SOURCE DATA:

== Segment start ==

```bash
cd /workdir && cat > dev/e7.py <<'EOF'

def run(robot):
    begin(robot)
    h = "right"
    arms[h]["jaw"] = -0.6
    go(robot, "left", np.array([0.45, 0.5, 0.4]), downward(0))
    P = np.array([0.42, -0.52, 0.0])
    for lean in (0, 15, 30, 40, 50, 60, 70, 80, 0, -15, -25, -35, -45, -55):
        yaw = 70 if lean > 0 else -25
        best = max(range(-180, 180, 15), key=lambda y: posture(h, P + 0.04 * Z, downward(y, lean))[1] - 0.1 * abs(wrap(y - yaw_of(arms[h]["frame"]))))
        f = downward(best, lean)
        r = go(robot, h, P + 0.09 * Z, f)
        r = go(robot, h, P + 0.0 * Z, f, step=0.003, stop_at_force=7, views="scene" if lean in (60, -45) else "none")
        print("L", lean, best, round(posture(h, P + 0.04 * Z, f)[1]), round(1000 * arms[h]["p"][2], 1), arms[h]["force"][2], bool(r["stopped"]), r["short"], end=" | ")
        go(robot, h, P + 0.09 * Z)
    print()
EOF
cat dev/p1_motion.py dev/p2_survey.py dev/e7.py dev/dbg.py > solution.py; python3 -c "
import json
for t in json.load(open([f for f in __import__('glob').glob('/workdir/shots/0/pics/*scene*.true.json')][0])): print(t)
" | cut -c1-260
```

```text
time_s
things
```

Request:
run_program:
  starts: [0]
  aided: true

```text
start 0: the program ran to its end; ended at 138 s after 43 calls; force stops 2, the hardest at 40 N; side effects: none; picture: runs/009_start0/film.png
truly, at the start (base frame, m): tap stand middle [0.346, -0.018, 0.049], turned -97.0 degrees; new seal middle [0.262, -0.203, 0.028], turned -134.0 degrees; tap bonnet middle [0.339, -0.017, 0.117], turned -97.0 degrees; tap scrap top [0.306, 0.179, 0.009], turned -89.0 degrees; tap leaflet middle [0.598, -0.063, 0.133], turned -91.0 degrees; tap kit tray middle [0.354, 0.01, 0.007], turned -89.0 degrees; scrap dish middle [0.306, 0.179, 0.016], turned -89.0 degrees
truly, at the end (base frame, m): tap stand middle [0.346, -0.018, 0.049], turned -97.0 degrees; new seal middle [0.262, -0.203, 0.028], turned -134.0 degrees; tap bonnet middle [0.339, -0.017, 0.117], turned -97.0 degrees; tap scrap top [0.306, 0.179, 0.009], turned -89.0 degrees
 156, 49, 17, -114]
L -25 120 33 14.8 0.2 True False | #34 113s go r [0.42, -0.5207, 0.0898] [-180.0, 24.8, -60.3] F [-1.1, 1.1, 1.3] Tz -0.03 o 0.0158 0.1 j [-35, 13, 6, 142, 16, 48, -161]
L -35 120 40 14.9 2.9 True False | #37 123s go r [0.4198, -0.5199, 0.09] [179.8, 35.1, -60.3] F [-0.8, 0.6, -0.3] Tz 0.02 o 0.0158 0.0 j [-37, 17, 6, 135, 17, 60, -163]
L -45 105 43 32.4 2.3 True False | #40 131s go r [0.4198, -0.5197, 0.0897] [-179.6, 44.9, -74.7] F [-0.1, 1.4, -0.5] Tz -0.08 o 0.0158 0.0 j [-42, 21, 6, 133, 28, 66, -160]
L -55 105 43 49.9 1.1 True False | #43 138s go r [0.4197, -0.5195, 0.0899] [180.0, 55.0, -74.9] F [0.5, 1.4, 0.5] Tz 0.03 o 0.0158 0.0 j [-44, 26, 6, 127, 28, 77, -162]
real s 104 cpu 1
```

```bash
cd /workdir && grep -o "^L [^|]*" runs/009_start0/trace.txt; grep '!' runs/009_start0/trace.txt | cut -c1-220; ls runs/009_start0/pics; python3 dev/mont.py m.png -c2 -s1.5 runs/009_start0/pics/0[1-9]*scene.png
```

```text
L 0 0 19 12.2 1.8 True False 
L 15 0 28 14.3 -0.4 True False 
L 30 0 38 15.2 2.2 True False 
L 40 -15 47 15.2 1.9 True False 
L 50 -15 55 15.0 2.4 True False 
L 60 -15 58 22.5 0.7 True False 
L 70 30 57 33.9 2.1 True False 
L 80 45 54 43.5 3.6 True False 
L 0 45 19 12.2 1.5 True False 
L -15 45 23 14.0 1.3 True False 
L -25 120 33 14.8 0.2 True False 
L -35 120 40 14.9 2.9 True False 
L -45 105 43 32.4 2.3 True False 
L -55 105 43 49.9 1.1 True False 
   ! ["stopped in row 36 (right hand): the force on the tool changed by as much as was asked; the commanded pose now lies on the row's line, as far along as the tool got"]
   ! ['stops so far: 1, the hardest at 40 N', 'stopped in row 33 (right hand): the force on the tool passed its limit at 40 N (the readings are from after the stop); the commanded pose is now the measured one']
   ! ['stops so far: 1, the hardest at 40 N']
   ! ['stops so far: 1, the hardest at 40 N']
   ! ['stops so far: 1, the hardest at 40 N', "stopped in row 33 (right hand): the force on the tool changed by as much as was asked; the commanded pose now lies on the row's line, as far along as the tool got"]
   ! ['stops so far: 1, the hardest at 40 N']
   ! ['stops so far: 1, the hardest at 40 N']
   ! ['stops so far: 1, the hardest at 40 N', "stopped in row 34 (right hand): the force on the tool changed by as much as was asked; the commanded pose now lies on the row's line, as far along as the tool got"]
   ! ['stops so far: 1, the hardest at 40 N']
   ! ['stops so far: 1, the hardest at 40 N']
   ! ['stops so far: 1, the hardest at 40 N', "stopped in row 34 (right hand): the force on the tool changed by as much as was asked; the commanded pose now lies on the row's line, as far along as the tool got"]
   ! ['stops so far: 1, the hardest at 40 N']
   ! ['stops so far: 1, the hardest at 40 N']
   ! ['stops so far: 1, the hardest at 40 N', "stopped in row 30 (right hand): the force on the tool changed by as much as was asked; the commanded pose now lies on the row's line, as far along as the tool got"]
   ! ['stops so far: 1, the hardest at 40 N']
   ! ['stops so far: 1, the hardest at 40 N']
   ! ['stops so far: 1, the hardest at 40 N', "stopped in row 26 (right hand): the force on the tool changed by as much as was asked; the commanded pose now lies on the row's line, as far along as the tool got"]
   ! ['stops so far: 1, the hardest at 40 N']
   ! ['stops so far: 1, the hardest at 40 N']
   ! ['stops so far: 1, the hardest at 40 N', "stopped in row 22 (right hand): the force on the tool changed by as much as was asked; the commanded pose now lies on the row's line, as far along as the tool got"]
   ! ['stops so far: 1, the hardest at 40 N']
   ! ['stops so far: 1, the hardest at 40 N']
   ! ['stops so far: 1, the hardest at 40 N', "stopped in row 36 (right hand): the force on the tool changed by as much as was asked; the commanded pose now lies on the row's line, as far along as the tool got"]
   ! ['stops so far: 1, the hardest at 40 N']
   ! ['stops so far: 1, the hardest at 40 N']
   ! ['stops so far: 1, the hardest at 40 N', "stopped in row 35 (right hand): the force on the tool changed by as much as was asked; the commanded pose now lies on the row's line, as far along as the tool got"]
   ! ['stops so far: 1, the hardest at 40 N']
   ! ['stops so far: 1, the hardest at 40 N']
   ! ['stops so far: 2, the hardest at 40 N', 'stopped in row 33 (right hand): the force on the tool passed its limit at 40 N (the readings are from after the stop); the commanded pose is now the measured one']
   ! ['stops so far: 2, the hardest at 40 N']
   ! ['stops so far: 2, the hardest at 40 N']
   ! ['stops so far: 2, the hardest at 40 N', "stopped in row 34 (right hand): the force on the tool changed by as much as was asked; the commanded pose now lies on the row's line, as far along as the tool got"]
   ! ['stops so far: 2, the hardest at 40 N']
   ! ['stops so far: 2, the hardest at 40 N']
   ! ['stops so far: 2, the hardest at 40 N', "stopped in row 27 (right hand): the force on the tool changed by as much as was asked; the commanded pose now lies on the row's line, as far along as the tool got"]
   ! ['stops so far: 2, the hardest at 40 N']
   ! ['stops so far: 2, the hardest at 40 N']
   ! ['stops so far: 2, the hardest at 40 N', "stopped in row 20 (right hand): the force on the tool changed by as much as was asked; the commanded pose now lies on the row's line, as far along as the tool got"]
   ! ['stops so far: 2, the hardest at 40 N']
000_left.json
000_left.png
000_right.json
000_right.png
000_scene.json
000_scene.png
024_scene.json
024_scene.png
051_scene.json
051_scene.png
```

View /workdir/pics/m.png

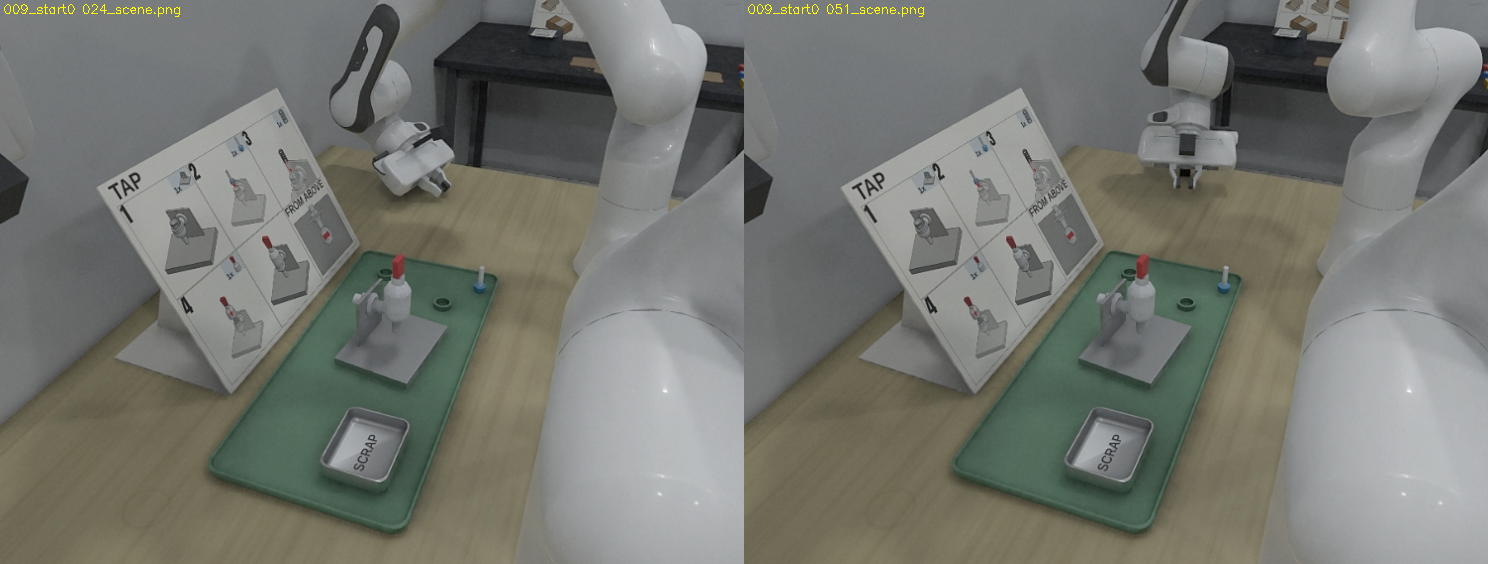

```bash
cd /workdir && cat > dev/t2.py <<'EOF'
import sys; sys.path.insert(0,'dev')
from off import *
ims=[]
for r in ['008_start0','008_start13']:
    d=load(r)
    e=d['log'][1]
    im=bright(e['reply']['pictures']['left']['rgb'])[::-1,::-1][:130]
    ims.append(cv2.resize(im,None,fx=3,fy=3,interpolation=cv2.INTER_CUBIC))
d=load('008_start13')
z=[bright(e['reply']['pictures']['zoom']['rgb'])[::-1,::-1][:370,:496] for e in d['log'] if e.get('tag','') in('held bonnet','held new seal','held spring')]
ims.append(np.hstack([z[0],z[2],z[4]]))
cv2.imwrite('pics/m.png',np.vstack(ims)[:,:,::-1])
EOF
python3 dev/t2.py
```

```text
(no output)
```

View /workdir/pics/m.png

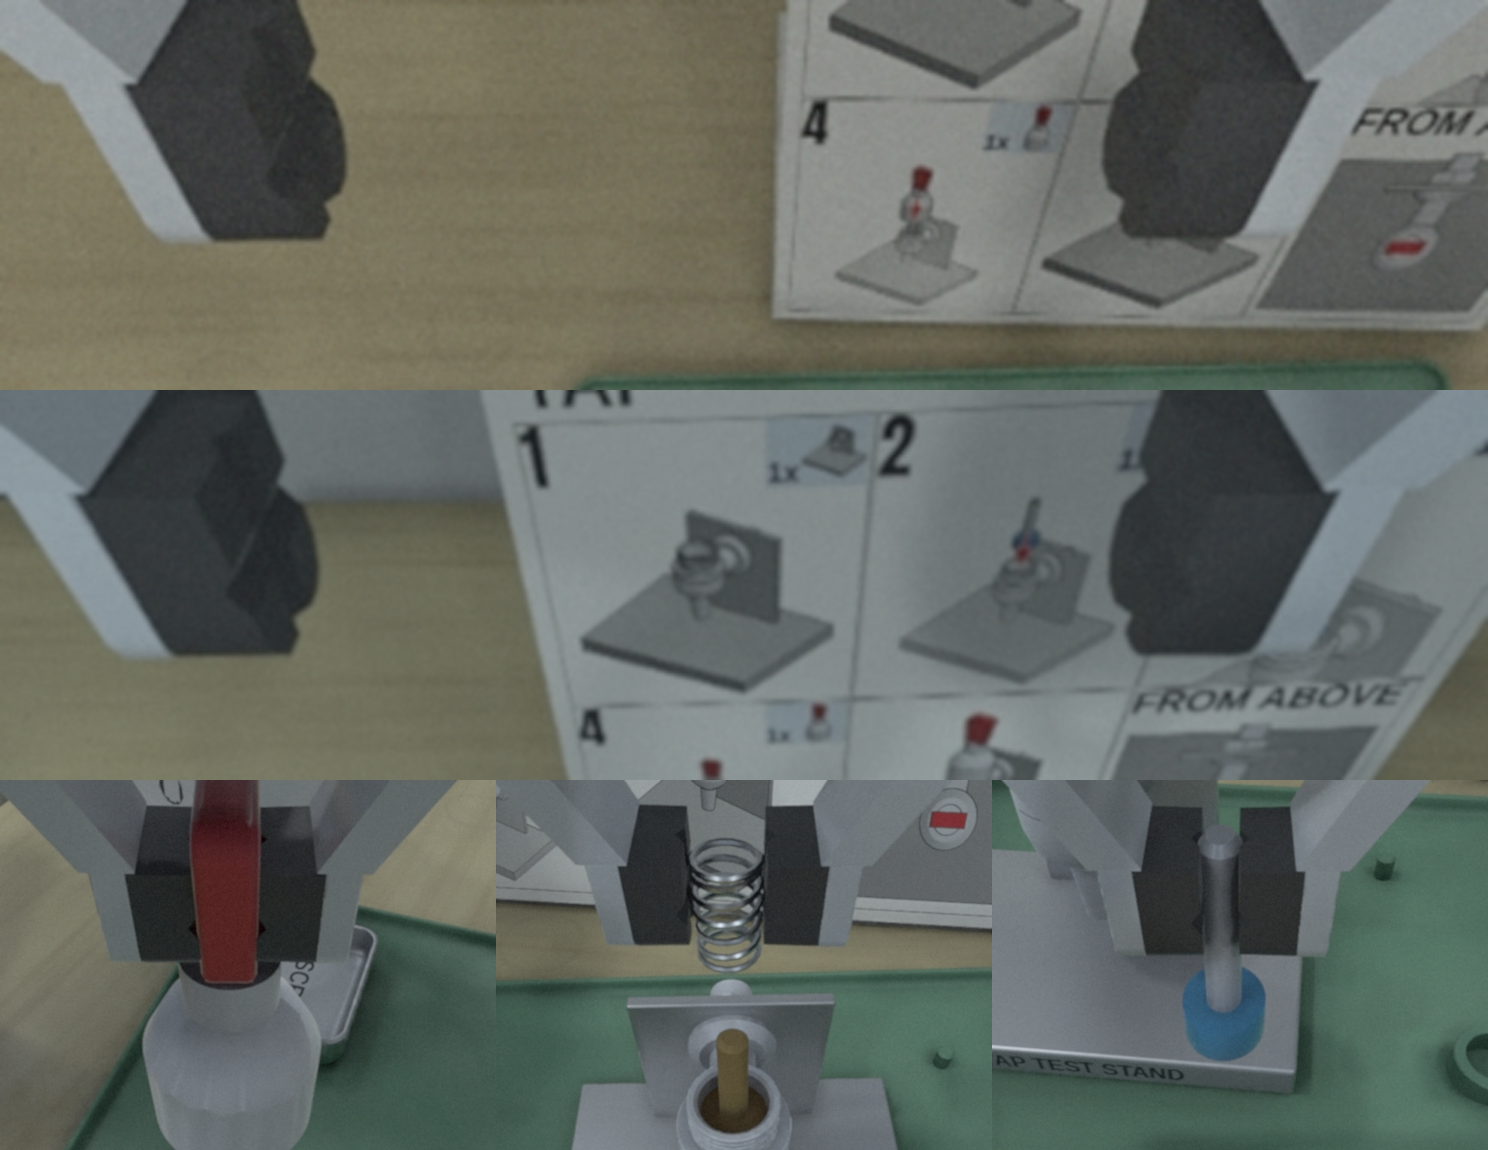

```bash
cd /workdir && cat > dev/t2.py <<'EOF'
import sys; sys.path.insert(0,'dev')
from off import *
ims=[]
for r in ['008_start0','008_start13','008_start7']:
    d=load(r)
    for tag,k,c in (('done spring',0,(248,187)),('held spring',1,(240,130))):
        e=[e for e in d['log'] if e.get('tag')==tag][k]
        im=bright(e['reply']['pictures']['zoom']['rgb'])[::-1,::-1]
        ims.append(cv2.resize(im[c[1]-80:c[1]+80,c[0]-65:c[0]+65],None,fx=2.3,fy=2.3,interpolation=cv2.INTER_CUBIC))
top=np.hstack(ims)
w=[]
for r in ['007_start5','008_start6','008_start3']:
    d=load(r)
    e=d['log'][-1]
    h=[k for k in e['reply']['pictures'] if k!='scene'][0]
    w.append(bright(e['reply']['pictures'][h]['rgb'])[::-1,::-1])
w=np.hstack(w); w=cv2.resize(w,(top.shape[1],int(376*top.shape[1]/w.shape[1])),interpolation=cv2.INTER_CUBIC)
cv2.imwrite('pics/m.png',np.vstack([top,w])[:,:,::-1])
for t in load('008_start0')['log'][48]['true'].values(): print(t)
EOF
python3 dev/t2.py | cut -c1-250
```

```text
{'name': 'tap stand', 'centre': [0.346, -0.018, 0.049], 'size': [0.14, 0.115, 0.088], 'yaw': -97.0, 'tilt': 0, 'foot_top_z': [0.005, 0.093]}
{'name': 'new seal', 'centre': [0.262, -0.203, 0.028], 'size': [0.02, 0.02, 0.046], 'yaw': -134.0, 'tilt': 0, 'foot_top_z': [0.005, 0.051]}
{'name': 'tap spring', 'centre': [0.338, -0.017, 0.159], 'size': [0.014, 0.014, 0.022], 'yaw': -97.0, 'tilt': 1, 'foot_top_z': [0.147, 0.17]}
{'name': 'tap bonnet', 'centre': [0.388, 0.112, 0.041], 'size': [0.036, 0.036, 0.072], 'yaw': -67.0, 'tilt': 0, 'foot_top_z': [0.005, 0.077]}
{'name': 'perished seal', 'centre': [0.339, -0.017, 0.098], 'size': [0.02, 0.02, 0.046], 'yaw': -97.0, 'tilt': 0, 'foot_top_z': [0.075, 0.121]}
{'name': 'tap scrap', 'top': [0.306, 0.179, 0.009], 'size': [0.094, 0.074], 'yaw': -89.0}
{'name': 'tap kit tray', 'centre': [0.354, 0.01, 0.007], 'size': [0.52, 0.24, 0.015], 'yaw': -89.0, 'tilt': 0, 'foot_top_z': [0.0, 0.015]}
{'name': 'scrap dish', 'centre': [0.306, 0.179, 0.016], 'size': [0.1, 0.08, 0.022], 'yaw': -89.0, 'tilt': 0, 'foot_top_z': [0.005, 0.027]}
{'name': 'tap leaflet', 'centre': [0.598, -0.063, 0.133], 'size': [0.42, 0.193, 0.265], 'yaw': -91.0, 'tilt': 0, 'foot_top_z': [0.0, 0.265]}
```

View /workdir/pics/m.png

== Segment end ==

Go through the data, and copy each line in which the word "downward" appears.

    go(robot, "left", np.array([0.45, 0.5, 0.4]), downward(0))
        best = max(range(-180, 180, 15), key=lambda y: posture(h, P + 0.04 * Z, downward(y, lean))[1] - 0.1 * abs(wrap(y - yaw_of(arms[h]["frame"]))))
        f = downward(best, lean)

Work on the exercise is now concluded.